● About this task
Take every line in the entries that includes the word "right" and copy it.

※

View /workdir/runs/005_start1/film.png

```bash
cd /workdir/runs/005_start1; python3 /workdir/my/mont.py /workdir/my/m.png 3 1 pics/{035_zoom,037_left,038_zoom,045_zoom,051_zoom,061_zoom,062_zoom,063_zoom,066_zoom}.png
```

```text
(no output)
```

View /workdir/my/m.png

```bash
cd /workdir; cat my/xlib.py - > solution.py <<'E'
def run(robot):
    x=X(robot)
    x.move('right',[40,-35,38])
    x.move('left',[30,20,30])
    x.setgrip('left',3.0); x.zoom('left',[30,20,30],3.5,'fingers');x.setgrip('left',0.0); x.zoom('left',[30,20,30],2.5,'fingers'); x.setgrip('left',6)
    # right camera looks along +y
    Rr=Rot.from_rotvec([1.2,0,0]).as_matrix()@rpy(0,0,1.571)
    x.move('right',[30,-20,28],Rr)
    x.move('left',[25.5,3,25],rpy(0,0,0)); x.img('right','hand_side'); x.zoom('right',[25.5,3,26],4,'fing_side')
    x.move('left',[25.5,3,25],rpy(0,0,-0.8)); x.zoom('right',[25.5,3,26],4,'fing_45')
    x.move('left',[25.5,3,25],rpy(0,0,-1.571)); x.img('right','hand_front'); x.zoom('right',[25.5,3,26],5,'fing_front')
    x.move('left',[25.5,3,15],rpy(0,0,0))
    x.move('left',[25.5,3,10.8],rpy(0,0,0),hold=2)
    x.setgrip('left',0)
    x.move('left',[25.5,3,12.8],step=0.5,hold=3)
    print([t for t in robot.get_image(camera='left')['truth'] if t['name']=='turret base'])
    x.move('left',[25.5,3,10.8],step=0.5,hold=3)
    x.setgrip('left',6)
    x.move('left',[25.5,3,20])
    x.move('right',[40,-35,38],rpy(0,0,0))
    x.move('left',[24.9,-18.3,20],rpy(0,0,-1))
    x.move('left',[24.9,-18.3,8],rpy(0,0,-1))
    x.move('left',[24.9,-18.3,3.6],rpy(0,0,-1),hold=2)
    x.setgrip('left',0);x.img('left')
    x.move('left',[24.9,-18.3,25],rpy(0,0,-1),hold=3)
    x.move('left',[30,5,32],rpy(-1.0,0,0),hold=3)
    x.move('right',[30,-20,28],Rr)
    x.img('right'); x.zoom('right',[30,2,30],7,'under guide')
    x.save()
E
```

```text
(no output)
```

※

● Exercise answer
    x.move('right',[40,-35,38])
    # right camera looks along +y
    x.move('right',[30,-20,28],Rr)
    x.move('left',[25.5,3,25],rpy(0,0,0)); x.img('right','hand_side'); x.zoom('right',[25.5,3,26],4,'fing_side')
    x.move('left',[25.5,3,25],rpy(0,0,-0.8)); x.zoom('right',[25.5,3,26],4,'fing_45')
    x.move('left',[25.5,3,25],rpy(0,0,-1.571)); x.img('right','hand_front'); x.zoom('right',[25.5,3,26],5,'fing_front')
    x.move('right',[40,-35,38],rpy(0,0,0))
    x.move('right',[30,-20,28],Rr)
    x.img('right'); x.zoom('right',[30,2,30],7,'under guide')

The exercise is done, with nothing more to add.